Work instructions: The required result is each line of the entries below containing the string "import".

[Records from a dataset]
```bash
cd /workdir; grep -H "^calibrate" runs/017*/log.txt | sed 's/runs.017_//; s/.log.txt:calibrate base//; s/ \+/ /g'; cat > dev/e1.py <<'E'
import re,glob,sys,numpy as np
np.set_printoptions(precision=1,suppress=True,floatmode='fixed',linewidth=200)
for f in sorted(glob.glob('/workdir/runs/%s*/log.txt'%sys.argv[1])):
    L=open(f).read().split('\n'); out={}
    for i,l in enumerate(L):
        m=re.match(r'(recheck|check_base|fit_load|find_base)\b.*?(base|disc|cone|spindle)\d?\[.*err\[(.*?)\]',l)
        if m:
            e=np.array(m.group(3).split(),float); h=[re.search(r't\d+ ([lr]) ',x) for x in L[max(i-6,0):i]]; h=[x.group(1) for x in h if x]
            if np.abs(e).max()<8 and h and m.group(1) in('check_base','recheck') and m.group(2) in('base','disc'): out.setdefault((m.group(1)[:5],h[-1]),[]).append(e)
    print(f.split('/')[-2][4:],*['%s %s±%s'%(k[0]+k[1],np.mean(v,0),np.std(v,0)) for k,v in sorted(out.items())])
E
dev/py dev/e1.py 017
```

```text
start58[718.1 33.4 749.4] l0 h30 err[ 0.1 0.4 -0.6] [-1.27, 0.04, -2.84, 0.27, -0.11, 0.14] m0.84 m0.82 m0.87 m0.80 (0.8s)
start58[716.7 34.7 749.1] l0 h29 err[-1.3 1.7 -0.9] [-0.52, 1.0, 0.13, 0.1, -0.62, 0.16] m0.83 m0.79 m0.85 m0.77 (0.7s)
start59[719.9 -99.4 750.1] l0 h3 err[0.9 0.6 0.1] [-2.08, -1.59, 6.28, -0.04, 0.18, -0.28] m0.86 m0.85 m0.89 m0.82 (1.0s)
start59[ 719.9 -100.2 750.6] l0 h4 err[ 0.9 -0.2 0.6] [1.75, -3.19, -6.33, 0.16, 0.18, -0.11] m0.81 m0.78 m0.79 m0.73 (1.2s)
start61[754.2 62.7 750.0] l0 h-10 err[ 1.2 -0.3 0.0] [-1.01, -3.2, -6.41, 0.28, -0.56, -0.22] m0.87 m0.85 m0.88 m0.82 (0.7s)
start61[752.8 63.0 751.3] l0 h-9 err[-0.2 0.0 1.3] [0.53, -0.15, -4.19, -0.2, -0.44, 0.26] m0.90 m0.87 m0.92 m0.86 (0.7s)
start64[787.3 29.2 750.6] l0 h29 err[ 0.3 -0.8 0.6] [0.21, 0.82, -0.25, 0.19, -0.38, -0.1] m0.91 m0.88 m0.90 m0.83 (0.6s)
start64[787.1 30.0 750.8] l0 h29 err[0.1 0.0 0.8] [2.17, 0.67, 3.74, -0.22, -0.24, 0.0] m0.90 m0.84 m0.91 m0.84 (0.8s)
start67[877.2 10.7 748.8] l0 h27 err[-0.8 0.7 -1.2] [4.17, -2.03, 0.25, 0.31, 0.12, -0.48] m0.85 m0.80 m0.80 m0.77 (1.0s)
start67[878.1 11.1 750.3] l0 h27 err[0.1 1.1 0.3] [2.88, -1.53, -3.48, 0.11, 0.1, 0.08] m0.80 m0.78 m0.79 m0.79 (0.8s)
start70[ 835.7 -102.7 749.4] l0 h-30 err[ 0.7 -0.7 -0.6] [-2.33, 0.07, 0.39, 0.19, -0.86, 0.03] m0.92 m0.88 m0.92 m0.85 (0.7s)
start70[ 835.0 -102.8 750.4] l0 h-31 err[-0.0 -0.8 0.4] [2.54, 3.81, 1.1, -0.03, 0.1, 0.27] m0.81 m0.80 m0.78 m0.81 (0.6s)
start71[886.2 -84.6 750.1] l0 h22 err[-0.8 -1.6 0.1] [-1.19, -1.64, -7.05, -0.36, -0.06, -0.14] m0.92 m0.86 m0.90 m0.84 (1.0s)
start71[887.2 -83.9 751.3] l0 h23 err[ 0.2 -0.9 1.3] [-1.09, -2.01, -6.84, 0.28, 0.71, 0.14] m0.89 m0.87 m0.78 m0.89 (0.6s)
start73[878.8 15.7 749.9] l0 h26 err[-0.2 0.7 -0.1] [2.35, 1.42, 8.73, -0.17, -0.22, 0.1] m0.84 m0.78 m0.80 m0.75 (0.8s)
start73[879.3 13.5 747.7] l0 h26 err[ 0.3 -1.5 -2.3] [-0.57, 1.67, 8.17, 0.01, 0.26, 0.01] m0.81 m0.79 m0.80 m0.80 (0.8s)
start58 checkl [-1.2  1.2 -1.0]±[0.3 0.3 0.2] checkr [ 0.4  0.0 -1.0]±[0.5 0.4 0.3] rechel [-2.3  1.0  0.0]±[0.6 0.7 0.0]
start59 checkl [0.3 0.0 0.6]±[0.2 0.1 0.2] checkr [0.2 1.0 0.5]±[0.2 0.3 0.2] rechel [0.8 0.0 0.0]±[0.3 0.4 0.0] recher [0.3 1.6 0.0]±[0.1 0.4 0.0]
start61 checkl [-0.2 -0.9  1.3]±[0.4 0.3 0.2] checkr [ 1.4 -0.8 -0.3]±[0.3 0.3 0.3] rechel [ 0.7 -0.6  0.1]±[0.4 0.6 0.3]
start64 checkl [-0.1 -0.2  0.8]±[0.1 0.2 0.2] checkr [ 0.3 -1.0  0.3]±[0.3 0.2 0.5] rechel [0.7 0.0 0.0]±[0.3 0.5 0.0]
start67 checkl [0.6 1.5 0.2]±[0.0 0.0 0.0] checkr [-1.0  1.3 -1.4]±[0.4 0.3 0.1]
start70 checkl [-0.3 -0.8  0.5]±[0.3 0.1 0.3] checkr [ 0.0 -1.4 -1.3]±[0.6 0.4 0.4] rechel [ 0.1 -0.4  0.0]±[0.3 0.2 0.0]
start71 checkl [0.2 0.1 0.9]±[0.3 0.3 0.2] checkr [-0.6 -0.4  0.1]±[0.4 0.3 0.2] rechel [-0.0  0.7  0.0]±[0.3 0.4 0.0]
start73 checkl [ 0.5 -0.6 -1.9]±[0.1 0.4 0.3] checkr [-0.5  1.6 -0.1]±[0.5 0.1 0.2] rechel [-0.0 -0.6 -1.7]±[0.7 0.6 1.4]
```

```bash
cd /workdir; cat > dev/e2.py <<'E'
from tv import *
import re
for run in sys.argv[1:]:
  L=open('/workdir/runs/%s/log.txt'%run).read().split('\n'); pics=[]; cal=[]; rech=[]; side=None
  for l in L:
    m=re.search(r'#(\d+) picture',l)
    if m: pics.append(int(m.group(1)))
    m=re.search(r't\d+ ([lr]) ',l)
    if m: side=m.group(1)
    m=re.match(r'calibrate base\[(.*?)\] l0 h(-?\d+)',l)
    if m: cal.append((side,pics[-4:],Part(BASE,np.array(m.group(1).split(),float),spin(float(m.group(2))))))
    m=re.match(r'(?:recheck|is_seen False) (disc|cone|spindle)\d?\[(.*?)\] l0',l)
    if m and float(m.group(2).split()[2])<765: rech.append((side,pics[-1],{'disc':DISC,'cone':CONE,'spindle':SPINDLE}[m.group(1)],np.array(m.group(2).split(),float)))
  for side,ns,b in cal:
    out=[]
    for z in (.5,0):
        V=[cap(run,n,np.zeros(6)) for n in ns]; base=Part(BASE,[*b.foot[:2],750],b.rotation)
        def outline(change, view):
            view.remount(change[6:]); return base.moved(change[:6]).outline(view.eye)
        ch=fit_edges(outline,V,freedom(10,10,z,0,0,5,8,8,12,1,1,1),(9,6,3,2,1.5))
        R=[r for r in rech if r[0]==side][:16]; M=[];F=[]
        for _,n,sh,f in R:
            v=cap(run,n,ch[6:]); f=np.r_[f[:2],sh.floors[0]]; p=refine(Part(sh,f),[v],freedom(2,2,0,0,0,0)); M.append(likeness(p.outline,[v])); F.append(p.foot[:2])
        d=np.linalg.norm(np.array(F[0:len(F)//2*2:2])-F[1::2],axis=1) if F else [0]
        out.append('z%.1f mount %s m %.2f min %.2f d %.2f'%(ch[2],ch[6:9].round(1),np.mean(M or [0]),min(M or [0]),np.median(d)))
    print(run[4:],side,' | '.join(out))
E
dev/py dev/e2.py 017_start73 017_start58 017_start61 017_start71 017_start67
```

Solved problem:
import re,glob,sys,numpy as np
from tv import *
import re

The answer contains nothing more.